Une des séquelles, des plus dommageables, ce sont les rapports aux autres. Moi qui aime à me définir comme un individu social, je me retrouve à peiner à interagir avec mes semblables. Je suis désormais incapable de me retrouver avec un nombre important d’ami·e·s. Au delà de cinq ou six personnes, je me sens submergé, pris dans un tourbillon de paroles, d’expressions faciales, de langages corporaux, trop nombreux pour être décryptés en même temps. Je me retrouve mal à l’aise et j’ai tendance à m’effacer. Mais même avec un nombre plus réduit, d’autres difficultés font surface. Je peine à différencier ce qui est de l’ordre de la pensée privée et ce qui est de l’ordre de la discussion, du partage. Souvent, je tourne et retourne mes pensées dans ma tête, inapte à les exprimer et incapable de lancer un sujet de conversation. Je suis devenu un piètre interlocuteur.

Alors, dans cette situation, comment rencontrer de nouvelles personnes ? Comment se faire de nouveaux·elles ami·e·s quand les siens sont hors du seul département où je suis assigné ? Me reste bien l’humour dont je suis si friand (à défaut d’être drôle), mais hélas, une épine pointe ici aussi… Comment se permettre de faire des blagues librement lorsqu’on sait que plusieurs de celles-ci, décontextualisées, sont à charge dans notre dossier ? Quand on s’inquiète des conséquences graves que peuvent avoir une plaisanterie anodine, comment conserver une amusante insouciance? Soucieux, je le suis en permanence, sans répit aucun. Quelles relations sociales est-on capable de construire lorsque l’on a que ces propres problèmes en tête, à la bouche ?
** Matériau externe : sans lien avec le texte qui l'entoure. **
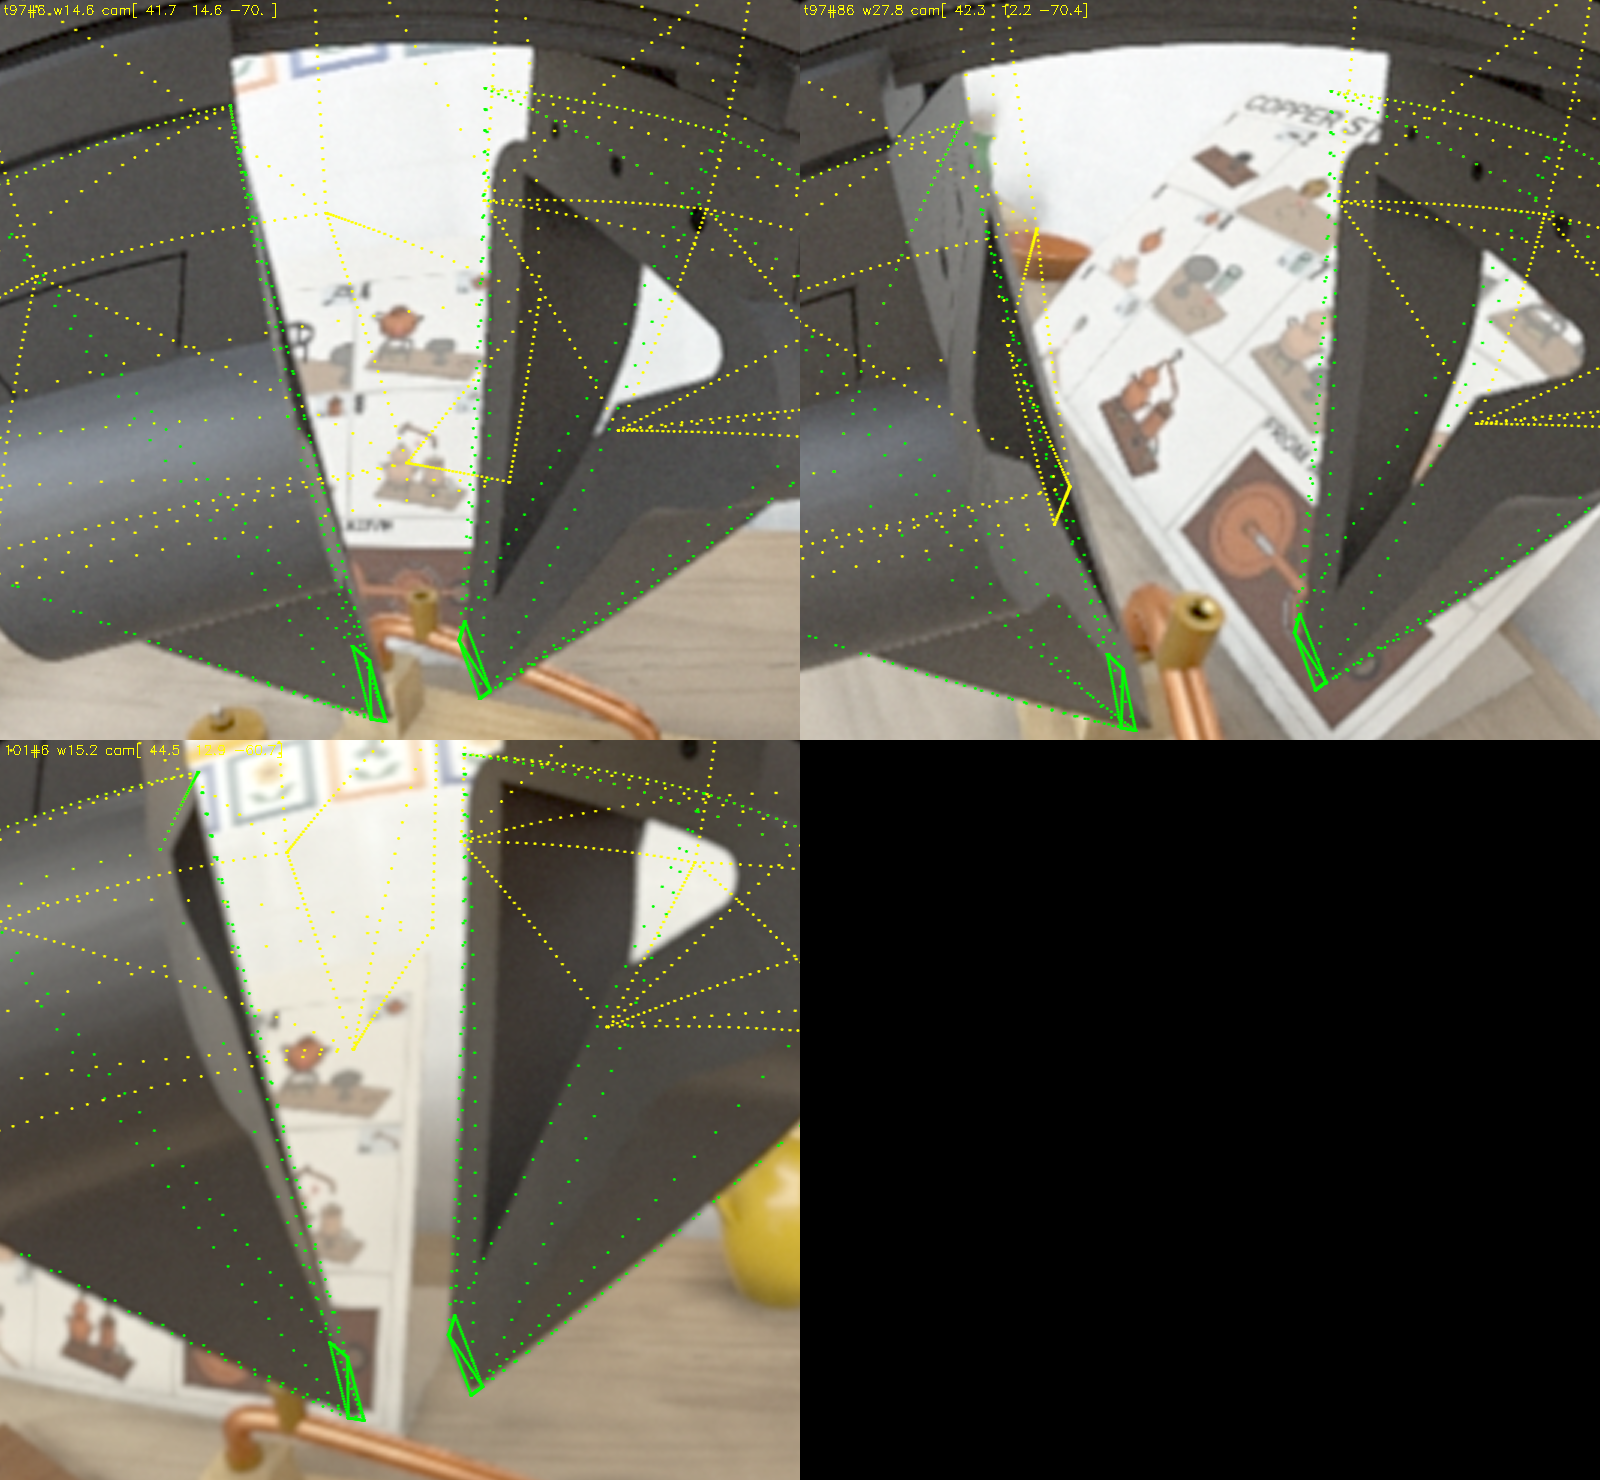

Seize mois sans contact humain, avec pour unique contact physique, les palpations des surveillants, cela chamboule considérablement le rapport à l’affect. Une relation ambivalente se créé. Comme un besoin insatiable d’affection qui peut devenir étouffant pour les autres et, à la fois, ne plus vraiment concevoir les contacts physiques comme communication. Se sentir, si ce n’est agressé, tout du moins inconfortable lorsqu’un·e ami·e pose gentiment une main sur son bras, quand un·e ami·e pose deux secondes sa tête sur son épaule. En vouloir trop ou trop peu, ou les deux, encore une fois, c’est un équilibre qui est rompu.

Lorsqu’on nous force violemment à quitter le monde, en nous plaçant en isolement, on se retrouve comme étranger à celui-ci. En sortir ne veut pas dire revenir à la normale. Non, il y a les autres, les vivants et cet être profondément traumatisé qui doit, mais ne sait comment, panser ses plaies. Ne plus savoir ni quoi dire, ni comment le dire, ni se comporter, ni où être, constituent une continuité de l’enfermement même à l’extérieur. La sensation d’être enfermé dans sa tête, dans sa carcasse. Un besoin d’exulter qui n’arrive hélas jamais. Bien sûr cela n’a rien de comparable avec la souffrance subit en isolement, dans les caveaux de la république.

J’ai beau suivre une psychothérapie, je n’en vois pas le bénéfice. Cela me renvoie juste, par la reformulation, en ôtant les dénis et euphémismes utilisés comme mécanisme de défense, l’odieuse torture subie et le v(i)ol de mon être. Espérons que les prochaines phases portent un tant soit peu leurs fruits.

Ce 4 avril 2023, l’État français, par le biais de sa « justice », devra répondre de cet acte de torture illégale, réprimé par sa propre loi. Je n’ai pas d’inquiétude vis à vis du rendu. La fRance est bien connue par les instances européennes des droits humains pour son non-respect en cette matière. Elle a l’habitude de payer, comme si elle se lavait les mains et de continuer ses pratiques inacceptables et ce, soit disant « au nom du peuple français ». J’espère que cette audience sera, à sa modeste échelle, comme une pierre ôtée à l’édifice de la violence carcérale.